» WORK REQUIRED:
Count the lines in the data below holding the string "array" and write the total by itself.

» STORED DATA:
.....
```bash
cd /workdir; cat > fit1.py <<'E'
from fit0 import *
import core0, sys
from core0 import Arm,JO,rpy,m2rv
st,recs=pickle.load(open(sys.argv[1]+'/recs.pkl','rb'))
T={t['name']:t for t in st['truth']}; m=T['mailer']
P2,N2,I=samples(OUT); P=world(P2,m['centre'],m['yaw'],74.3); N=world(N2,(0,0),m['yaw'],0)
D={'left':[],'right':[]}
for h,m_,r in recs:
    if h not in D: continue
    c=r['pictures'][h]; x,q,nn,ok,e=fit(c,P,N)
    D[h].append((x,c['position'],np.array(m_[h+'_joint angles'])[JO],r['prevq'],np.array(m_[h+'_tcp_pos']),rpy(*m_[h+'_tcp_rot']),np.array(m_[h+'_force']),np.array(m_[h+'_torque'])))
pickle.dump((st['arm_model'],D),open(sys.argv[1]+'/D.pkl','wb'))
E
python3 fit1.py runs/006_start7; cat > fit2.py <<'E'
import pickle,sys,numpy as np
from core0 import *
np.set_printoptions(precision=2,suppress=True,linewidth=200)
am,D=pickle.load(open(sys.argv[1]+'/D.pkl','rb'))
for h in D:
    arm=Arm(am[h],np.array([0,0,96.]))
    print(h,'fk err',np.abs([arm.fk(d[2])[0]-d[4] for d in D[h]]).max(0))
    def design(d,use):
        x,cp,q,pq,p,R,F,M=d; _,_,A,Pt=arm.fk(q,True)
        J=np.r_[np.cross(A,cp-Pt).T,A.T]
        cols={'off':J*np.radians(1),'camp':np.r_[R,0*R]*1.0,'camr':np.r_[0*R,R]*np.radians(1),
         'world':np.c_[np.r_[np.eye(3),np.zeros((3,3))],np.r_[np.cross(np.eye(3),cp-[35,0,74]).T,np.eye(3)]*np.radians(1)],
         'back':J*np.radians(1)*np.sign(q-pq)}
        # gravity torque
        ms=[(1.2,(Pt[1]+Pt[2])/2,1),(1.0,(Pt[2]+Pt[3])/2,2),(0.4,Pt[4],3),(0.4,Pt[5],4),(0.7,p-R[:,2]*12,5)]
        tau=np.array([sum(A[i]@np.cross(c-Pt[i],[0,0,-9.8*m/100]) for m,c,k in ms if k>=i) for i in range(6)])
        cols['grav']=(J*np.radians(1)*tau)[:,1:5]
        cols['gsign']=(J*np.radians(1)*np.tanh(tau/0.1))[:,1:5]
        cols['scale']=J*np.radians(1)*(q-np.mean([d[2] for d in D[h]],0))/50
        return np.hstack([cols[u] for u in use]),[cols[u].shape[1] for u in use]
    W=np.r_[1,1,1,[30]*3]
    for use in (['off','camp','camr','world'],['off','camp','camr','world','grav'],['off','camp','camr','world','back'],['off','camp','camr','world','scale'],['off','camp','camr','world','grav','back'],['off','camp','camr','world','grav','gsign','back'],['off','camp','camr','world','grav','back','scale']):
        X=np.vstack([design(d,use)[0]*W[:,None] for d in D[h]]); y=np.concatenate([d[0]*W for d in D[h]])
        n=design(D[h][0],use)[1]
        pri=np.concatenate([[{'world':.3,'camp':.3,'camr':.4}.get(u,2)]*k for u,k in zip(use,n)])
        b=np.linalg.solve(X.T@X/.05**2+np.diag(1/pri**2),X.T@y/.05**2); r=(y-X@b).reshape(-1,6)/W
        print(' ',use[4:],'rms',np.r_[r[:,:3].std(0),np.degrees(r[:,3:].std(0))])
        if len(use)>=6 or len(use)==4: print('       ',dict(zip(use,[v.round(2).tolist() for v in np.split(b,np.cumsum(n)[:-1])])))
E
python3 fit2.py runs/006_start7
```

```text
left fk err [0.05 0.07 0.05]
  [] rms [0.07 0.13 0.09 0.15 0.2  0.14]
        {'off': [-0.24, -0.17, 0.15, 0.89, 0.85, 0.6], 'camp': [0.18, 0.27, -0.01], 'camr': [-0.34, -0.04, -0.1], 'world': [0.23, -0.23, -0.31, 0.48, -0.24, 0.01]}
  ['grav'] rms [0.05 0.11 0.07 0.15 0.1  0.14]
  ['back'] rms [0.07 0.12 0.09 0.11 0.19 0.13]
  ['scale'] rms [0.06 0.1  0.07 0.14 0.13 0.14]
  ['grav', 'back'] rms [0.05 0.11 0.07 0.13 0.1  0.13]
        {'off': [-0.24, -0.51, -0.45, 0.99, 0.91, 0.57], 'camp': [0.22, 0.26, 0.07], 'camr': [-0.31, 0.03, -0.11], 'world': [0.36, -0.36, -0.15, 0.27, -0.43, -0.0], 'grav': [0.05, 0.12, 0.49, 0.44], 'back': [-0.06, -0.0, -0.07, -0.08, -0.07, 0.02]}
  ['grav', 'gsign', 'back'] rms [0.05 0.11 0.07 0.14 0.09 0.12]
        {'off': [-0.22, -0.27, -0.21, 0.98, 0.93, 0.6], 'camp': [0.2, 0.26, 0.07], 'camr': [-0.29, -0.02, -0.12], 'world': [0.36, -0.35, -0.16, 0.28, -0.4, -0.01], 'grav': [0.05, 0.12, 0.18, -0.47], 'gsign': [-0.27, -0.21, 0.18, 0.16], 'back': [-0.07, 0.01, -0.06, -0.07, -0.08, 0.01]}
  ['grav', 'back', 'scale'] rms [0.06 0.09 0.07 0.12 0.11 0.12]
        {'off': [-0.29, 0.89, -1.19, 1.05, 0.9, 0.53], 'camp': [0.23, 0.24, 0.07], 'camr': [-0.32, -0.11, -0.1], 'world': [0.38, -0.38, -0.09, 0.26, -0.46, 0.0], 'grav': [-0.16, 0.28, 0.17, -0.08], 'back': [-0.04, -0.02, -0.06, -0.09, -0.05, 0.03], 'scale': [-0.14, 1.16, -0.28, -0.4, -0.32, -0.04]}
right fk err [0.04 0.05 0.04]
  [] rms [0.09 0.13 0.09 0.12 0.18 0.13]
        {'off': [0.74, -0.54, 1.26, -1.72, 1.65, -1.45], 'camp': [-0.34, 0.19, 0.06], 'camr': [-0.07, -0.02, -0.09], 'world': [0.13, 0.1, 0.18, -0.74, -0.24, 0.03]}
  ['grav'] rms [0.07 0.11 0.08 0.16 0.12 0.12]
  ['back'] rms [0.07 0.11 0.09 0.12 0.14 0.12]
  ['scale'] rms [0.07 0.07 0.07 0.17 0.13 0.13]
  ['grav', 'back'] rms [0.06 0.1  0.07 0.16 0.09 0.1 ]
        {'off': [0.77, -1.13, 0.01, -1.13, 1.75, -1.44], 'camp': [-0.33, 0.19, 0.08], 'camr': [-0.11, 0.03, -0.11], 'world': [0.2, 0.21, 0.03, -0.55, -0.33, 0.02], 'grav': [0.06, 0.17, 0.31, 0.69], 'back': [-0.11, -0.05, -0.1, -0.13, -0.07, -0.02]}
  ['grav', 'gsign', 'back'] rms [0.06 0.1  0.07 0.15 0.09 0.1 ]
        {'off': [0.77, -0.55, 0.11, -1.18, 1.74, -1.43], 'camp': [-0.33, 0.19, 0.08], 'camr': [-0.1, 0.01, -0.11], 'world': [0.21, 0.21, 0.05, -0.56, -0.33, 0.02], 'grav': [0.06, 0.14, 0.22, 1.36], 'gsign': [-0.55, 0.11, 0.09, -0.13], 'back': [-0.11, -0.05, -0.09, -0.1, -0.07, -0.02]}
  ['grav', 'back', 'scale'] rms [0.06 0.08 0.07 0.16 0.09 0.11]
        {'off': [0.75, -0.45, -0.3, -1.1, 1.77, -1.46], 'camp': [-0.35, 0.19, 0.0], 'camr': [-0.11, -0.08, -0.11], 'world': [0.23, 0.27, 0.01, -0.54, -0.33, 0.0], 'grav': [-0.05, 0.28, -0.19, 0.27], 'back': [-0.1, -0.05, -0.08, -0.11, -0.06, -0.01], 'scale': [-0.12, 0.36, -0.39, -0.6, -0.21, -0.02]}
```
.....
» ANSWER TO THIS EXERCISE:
3